How to Use Figma Sites to Build a Website?

By Lukesh S

If you’ve ever designed a website in Figma and then handed it off to a developer to build, you already know how much can get lost in translation. Spacing shifts, fonts change, animations disappear. It’s a frustrating gap that has existed in design workflows for years.

Figma Sites is changing that. It allows you to publish a fully functional website directly from your Figma canvas, no HTML, no CSS, no third-party builders. What you design is exactly what goes live.

In this article, you’ll learn how to use Figma Sites from the ground up. Whether you’re a designer building your first portfolio or a student creating a landing page for a project, this tutorial will walk you through every step, from setting up your file to hitting publish.

TL;DR Summary

  1. Figma Sites is a built-in feature that lets you publish websites directly from your Figma designs, no coding or third-party tools required.
  2. It works within the same Figma workspace you already use, so there’s no learning curve for switching platforms.
  3. This guide walks you through setting up your canvas, designing your layout, adding interactions, and publishing your site live.
  4. You’ll also learn how to customise domains, optimise for mobile, and handle basic SEO settings inside Figma Sites.
  5. By the end, you’ll have a fully published website built entirely within Figma, ideal for portfolios, landing pages, and product showcases.

Table of contents


  1. What are Figma Sites?
  2. Why Use Figma Sites to Build a Website?
  3. What You Need Before You Start?
  4. Setting Up Your Figma File for the Web
    • Choosing the Right Frame Size
    • Setting Up Your Grid
    • Naming Your Frames
  5. Designing Your Website Layout in Figma
    • The Navigation Bar
    • The Hero Section
    • Content Sections
    • The Footer
  6. Adding Interactions and Animations
    • How to Add Interactions in Figma?
    • Keeping Animations Subtle
  7. Previewing Your Site
  8. Publishing Your Website With Figma Sites
    • Step-by-Step Publishing Process
  9. Basic SEO Settings in Figma Sites
    • What You Can Control
  10. Common Mistakes to Avoid
  11. Conclusion
  12. FAQs
    • What is Figma Sites? 
    • Is Figma Sites free to use? 
    • Can I build a full website with Figma Sites? 
    • Do I need to know how to code to use Figma Sites? 
    • Can I connect a custom domain to Figma Sites? 

What are Figma Sites?

Figma Sites is a web publishing feature built directly into Figma.
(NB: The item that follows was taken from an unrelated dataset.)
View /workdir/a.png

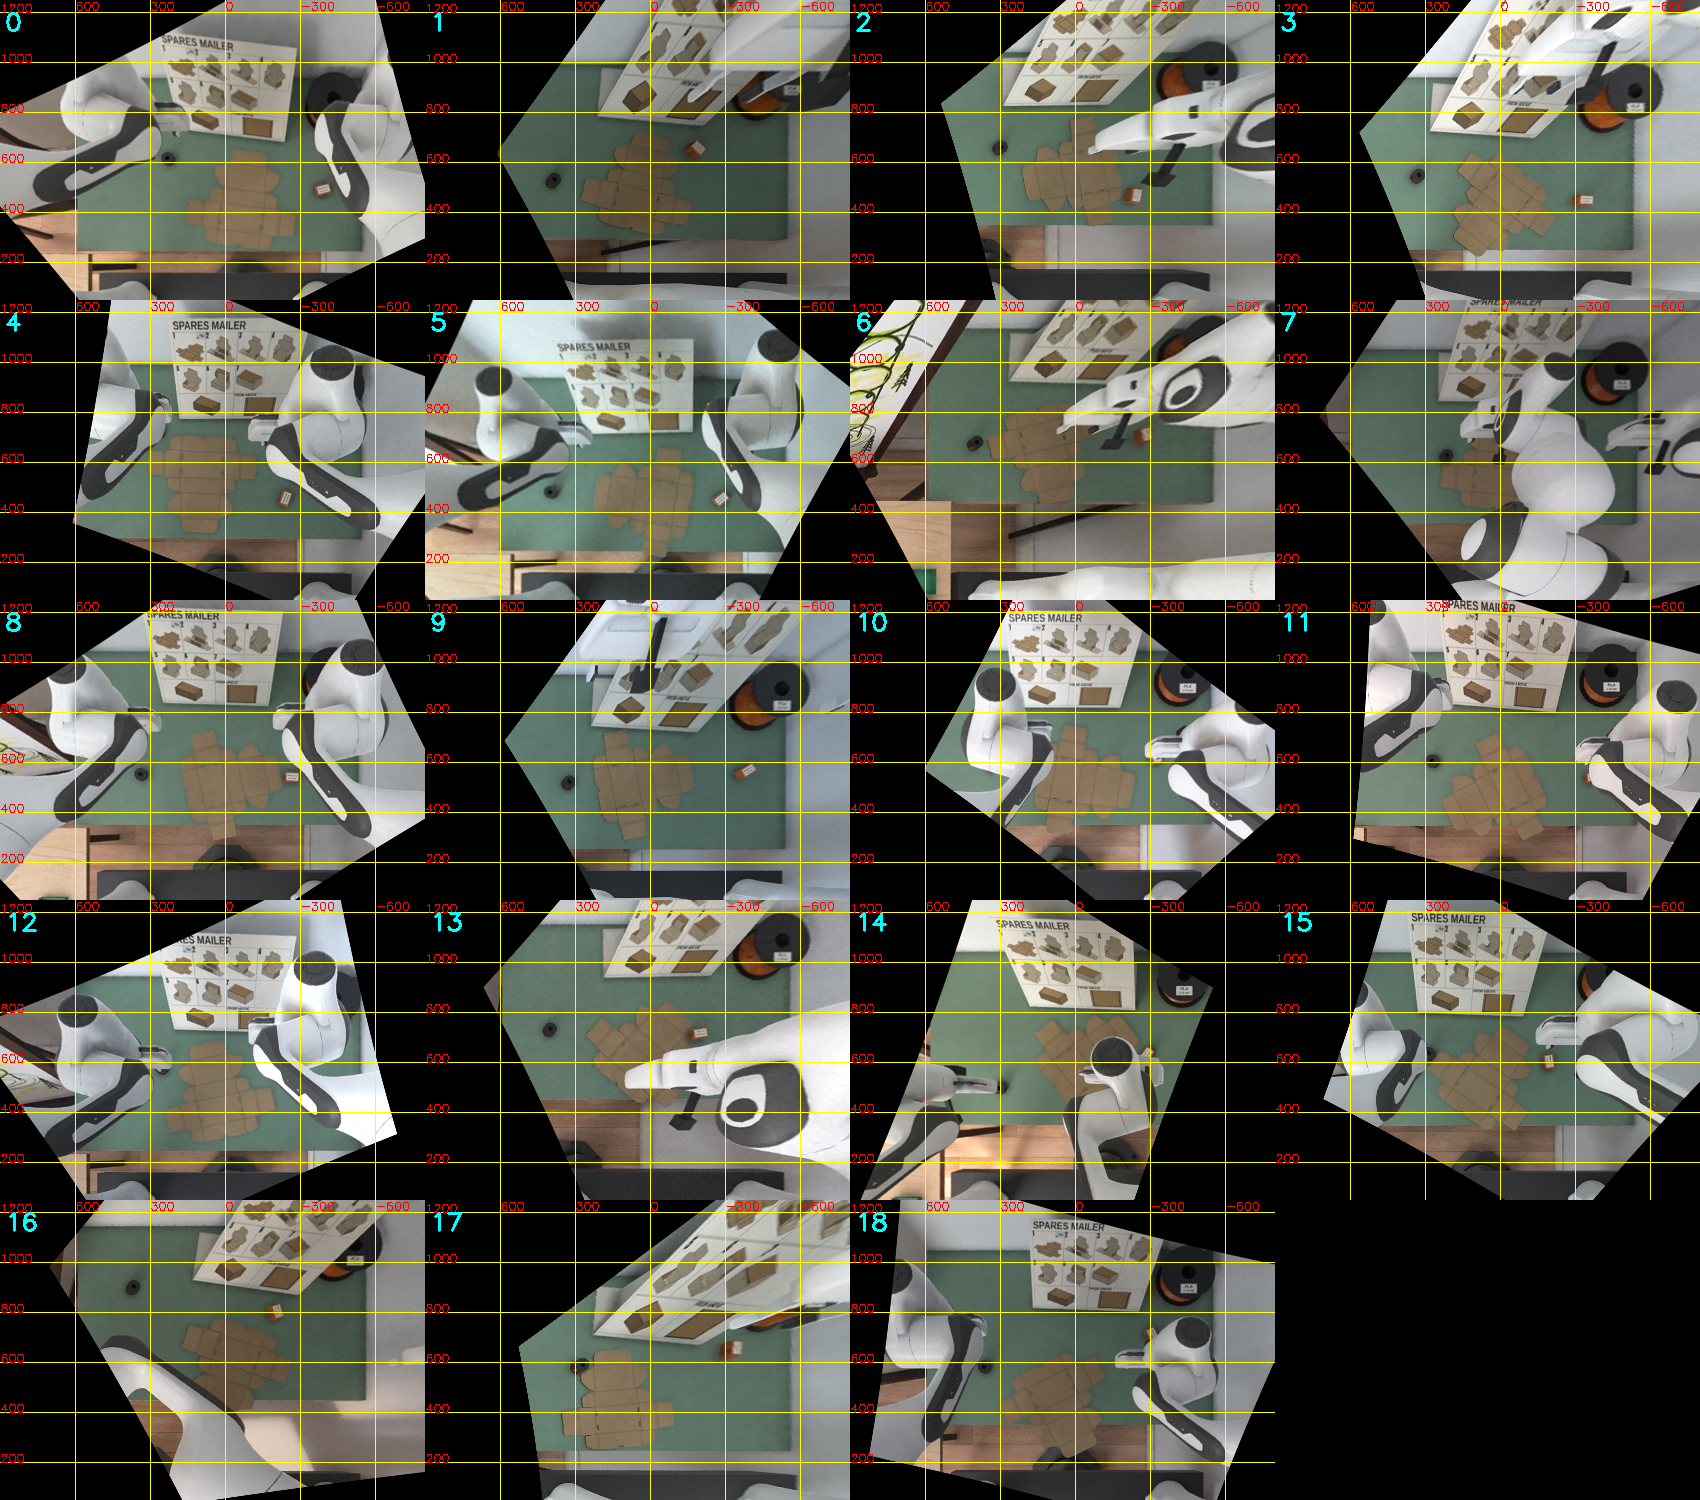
It bridges the gap between design and deployment by letting you turn your Figma frames into live, interactive websites.

Unlike traditional design-to-development workflows, Figma Sites removes the need for a separate development phase for simpler web projects. You design your page, set up your interactions, and publish, all from one place.

It’s particularly well-suited for:

  • Portfolio websites
  • Product landing pages
  • Event or campaign pages
  • Internal documentation pages
  • Design concept showcases

It’s worth noting that Figma Sites is best for static or lightly interactive websites. For complex web applications with databases or user authentication, a full development stack is still the right approach.

Why Use Figma Sites to Build a Website?

You might be wondering, why not just use Webflow, Wix, or Squarespace? Those are great tools, but Figma Sites has a specific advantage: your design and your live site live in the same file.

Here’s why that matters for beginners, especially:

  • No context switching: You don’t need to learn a new tool to go from design to live site.
  • Design fidelity: What you see in Figma is what appears on the web. No translation errors.
  • Faster iteration: Making a change to your design automatically reflects on your site after republishing.
  • Collaboration: Your team can leave comments, view the design, and see the published result from one shared link.

For anyone already comfortable in Figma, the learning curve for Figma Sites is minimal. That’s a significant advantage when you’re just starting out.

If you are interested in learning more about Figma in a structured manner with a certificate, then enroll for HCL GUVI’s Beginner-friendly Figma Course, where you learn the fundamentals of Figma and its advanced features!

What You Need Before You Start?

Before jumping into the design, make sure you have a few things in place.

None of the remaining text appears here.